Keeping track of progress: A set of dashboards and interactive maps allow the public to track progress and see where investments are being made, including in Snohomish County. Click on a dot and a table provides a brief description of the project, what was spent, its benefits and for some projects how many metric tons of carbon are expected to be reduced over the course of the project’s life time. For example, a Safe Routes to School grant in Marysville was allocated $5 million to build sidewalks, bike lanes, ADA curb ramps and traffic signals and lighting at Cascade Elementary, with a projected reduction of 1.7 metric tons of carbon.
“It’s unprecedented to have such a dedicated pot of funding to climate dollars, with the uncertainty of the federal government and all that funding going away, and just the ever growing need for addressing climate change,” Karasapan said. “We’re so lucky to have this as a resource in Washington.”
While that funding is dedicated to reducing pollution, adding clean energy and strengthening communities — with a requirement that 35 percent to 40 percent benefit “overburdened” communities (those often with the greatest impacts from climate change and pollution) and another 10 percent for Tribal support — there still are decisions for state legislators to make regarding which projects are funded.
A state Department of Ecology report released this year provides further detail on how the auction revenue is being allocated and spent, divided among three main accounts for reducing carbon emissions, supporting the transition to clean energy and addressing air quality and health disparities.
The report also attempts to put a number for the CCA’s reductions in greenhouse gas (carbon dioxide) emissions, estimated that those investments made in 2024 are expected to reduce emissions equivalent to 335,171 metric tons of carbon dioxide. But that amount may have been held down by a legislative requirement that suspended some spending until this year because of the uncertainty over Initiative 2117.
The report also reminds that the declining supply of carbon emissions will be the main driver for reduced greenhouse gas emissions, the programs and investments supported by the cap-and-invest revenue are further reducing pollution and addressing climate inequities.
A climate leader: At a time when the Trump administration has sought out every opportunity to scuttle clean energy initiatives, instead favoring and subsidizing polluting sources of energy — even ordering that a plant in Centralia keep burning coal rather than switch to natural gas in defiance of an agreement with the state that it end the use of coal at the end of this month — Washington state must continue the work of the CCA to provide a disincentive to pollution and generate revenue for projects that promote clean air and other environmental benefits and aid the clean energy transition.

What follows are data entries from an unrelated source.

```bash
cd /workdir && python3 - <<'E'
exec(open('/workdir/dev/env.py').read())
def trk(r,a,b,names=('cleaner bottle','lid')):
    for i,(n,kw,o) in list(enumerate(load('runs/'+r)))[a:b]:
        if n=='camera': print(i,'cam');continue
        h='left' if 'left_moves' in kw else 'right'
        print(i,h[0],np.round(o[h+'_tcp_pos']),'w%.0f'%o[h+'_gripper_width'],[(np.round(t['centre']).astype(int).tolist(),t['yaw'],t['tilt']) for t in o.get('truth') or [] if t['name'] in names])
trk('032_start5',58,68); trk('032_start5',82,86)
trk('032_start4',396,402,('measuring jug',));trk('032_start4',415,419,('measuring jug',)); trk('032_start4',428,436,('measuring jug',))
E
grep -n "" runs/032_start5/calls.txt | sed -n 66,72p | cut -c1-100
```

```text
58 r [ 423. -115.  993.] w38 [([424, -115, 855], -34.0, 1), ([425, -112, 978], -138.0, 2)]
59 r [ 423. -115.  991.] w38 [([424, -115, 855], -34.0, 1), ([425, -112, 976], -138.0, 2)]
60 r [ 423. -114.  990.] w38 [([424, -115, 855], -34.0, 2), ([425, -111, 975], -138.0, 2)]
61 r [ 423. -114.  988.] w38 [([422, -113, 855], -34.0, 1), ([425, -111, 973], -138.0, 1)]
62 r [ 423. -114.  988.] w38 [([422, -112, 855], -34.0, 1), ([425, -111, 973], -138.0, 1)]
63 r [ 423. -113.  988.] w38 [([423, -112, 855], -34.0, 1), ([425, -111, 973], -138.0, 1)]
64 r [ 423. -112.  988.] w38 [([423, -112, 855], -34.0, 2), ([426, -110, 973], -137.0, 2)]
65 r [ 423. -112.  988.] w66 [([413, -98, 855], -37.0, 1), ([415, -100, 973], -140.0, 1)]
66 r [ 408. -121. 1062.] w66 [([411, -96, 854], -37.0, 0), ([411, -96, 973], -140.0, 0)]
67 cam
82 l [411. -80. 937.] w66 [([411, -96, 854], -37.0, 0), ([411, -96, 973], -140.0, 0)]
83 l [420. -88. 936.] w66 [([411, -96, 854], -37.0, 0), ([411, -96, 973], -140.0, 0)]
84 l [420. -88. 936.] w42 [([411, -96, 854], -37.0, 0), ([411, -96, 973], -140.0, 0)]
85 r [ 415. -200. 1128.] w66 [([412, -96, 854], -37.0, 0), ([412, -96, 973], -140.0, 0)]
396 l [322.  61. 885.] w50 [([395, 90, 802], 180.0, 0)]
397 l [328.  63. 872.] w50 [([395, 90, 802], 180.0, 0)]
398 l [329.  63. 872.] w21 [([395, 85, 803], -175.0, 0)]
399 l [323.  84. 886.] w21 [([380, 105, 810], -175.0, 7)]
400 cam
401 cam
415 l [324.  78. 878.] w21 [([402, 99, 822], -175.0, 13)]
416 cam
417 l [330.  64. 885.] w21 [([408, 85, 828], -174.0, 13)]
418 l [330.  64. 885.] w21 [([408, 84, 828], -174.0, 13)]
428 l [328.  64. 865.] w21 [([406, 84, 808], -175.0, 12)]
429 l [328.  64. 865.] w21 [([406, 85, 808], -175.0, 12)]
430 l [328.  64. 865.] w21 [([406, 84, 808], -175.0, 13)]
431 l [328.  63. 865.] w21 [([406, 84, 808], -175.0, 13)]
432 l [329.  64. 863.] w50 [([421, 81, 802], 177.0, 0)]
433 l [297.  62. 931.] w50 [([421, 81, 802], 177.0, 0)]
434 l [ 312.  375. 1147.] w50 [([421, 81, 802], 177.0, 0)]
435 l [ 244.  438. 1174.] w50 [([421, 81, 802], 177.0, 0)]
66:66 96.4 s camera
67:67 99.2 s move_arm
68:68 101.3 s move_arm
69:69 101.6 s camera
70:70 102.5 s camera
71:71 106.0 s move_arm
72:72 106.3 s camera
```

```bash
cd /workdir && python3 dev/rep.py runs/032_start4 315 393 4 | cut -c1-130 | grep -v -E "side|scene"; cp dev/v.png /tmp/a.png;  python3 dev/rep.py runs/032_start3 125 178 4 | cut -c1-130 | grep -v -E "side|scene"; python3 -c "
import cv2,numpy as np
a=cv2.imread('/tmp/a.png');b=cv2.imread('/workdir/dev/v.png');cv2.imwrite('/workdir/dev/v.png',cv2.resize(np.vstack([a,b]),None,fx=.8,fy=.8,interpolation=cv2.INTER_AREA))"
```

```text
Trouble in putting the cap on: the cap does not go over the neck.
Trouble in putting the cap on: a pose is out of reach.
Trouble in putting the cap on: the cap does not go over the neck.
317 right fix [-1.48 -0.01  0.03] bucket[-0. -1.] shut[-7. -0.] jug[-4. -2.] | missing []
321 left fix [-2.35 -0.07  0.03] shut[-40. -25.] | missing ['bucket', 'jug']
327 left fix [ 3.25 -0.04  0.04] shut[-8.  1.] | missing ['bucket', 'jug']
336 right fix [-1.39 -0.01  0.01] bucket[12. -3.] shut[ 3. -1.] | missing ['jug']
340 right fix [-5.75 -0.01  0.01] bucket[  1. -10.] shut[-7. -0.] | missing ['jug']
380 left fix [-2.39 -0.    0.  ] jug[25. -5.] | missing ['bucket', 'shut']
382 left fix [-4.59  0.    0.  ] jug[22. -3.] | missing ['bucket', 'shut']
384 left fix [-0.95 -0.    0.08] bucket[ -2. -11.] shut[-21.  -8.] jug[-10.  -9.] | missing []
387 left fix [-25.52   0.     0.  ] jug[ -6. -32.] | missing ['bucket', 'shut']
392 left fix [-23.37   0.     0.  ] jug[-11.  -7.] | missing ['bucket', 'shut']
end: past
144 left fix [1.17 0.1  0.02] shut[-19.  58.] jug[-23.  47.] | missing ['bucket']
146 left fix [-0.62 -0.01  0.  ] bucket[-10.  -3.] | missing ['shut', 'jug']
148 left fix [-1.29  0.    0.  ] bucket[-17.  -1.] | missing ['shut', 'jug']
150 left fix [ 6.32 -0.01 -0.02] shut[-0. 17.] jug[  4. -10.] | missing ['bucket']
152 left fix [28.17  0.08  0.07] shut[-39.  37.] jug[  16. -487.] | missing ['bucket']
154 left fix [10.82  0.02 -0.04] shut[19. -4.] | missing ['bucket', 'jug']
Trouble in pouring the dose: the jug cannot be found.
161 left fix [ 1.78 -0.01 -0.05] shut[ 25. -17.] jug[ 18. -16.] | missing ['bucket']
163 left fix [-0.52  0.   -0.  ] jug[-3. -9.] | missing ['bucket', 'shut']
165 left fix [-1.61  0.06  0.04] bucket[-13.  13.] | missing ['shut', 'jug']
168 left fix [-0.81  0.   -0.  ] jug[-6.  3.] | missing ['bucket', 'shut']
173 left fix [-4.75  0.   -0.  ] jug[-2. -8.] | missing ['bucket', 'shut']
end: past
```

Further assessment and tracking of the projects, their spending and their effectiveness — and sound choices in the programs and investments selected for funding — are important to maintaining the significant support that the voting public delivered a year ago.
“We are really lucky here in Washington,” said Missik. “We are a climate leader, and that is to our own benefit. The Climate Commitment Act is working, and it is leading to these really important community investments across the state.”